Prove there exists a $2$-coloring of the points of the projective plane of order $11$ such that every line has at least two points of each color To clarify, the projective plane of order $11$ has $133$ lines and $133$ points; any two lines intersect in one point, and any two points determine one line; there are exactly $12$ points on each line, and each point lies on exactly $12$ lines.
I've been thinking about the above problem for a while now, and I believe that I need to use pigeonhole principle. However, I'm not sure how to use pigeonhole principle to prove the existence of a special coloring rather than a guaranteed property of any coloring.

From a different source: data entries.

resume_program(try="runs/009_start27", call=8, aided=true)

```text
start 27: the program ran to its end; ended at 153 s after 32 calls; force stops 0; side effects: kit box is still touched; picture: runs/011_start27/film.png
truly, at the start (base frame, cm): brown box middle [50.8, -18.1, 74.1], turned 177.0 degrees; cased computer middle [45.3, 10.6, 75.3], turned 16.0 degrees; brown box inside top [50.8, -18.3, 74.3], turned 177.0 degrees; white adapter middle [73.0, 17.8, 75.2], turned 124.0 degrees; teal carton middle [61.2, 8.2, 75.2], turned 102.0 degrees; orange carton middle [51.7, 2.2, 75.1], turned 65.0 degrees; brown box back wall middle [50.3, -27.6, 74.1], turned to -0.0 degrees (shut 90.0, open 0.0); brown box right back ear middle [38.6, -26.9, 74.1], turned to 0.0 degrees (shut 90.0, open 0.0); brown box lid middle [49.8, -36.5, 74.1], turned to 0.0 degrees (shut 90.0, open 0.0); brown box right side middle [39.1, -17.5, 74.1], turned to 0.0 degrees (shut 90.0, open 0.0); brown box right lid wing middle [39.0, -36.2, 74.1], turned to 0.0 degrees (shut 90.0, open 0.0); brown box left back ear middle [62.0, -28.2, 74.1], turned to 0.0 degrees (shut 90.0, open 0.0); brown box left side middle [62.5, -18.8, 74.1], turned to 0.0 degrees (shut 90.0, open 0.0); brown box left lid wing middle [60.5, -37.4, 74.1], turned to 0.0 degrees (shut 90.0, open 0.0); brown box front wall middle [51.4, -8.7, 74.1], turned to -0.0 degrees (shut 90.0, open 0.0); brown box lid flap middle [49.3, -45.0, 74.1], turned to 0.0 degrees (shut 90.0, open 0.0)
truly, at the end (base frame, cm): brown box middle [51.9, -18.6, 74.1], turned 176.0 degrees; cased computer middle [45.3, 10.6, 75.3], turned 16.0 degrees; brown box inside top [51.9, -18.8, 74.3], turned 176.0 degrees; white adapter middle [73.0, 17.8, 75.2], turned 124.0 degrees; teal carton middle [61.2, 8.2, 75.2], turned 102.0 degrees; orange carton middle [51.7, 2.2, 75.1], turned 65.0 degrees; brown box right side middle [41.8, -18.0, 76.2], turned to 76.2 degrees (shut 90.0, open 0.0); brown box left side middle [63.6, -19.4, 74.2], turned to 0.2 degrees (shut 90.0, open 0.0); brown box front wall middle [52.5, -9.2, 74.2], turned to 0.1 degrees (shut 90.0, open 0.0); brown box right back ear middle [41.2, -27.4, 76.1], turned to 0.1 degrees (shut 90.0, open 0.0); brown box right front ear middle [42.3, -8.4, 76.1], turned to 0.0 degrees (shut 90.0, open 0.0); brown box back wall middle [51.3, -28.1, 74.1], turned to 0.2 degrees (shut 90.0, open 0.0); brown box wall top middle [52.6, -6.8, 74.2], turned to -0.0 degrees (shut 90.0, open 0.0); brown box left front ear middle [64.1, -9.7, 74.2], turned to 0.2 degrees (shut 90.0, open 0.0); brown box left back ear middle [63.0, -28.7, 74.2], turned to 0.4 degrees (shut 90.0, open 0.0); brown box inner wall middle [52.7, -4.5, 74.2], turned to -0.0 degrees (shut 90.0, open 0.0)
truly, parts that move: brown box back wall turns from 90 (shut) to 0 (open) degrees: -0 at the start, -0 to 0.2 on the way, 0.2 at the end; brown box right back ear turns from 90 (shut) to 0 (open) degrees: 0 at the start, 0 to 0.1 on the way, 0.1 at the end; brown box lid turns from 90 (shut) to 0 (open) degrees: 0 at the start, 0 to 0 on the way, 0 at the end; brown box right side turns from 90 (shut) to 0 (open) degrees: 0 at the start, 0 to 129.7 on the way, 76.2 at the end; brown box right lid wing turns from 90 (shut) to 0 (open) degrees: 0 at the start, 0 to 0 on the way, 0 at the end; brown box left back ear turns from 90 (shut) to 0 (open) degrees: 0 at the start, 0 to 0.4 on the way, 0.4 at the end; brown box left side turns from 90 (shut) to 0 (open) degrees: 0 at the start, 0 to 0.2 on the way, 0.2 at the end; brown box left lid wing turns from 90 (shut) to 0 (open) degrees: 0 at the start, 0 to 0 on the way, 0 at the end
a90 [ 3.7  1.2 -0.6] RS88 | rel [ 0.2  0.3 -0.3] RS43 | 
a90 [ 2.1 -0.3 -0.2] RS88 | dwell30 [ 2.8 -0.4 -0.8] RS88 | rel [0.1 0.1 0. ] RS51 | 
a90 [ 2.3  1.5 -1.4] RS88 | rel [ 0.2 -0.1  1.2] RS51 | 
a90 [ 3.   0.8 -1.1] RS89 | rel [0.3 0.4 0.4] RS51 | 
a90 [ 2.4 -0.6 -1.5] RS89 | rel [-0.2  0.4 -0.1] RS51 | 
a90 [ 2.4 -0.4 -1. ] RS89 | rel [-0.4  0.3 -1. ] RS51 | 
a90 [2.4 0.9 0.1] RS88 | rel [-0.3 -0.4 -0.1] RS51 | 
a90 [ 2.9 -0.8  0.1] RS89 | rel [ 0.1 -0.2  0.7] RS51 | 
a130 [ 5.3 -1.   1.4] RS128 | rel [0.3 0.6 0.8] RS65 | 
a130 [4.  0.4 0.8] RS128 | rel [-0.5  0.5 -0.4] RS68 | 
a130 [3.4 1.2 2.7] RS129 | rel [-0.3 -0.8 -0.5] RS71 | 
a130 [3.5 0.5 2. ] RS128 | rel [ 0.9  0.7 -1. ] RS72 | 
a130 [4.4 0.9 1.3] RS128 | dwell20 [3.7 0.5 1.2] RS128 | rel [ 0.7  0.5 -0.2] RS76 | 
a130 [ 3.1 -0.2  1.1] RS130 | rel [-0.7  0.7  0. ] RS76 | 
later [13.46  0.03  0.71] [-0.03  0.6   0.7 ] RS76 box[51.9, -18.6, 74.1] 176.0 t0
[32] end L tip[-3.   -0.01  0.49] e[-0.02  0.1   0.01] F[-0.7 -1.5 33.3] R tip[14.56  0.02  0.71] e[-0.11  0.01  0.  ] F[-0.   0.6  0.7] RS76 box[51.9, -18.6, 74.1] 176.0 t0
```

I've also looked at the smaller case of the projective plane of order $3$**, and it seems that this plane has no $2$-coloring such that each line has at least $1$ point of each color. If that's true, I'm not sure how to prove it, although I believe that the strategy to prove this case could help me solve the original problem.
I would appreciate any help, especially a hint or approach that I can use to find the rest of the solution on my own!
EDIT*: I sketched a potential solution in the comments below; please feel free to critique it!
EDIT**: I meant order $2,$ with $7$ points and $7$ lines. Sorry about the confusion there!
 A: Reposted from the comments for more visibility:
Let $X$ be the discrete random variable that counts the number of lines that have at least 2 points of each color. Let $X_i$ be the indicator variable for line $i$.
Then $\mathbb{E}(X) = \mathbb{E}(\sum_{i=1}^{133} X_i) = \sum_{i=1}^{133} \mathbb{E}(X_i) = 133(1−\frac{26}{2^{12}}) = 133 − \frac{1729}{2048} > 132.$ There exists a 1-coloring where $X=0$, but $\mathbb{E}(X) > 132$, so there must exist a 2-coloring where $X=133$. Therefore, there exists a 2-coloring such that all 133 lines each have at least 2 points of each color.
A: Choose four lines, no three of which are concurrent. Call these the chosen lines, and call the other 129 lines ordinary lines.
Provisionally, color a point red if it lies on exactly one chosen line, blue otherwise. (Some colors will be changed later.)
Each chosen line has $9$ red points and $3$ blue points.
Each ordinary line has at least $8$ blue points.
Most ordinary lines have at least $2$ red points. The exceptions are lines which pass through two points, each of which is the intersection of two chosen lines. There are $3$ such lines. On each of those $3$ exceptional lines, choose two points which lie on no chosen line, and recolor them red.
In the revised coloring, every line has at least $2$ red points. The chosen lines are unaffected, as the recolored points do not lie on any chosen line. And since each ordinary line had at least $8$ blue points to start with, and at most $6$ points have been recolored, each ordinary line still has at least $2$ blue points.
P.S. This construction actually achieves a slightly better result: every line has at least $2$ red points and at least $3$ blue points. This is because the $6$ recolored points can't all be collinear, so no line loses too many blue points in the recoloring. In fact, we don't have to recolor more than $4$ points: if the $3$ exceptional lines are concurrent, recolor the point of concurrency and one more point on each of the $3$ lines; otherwise just recolor the $3$ points where the exceptional lines intersect in pairs.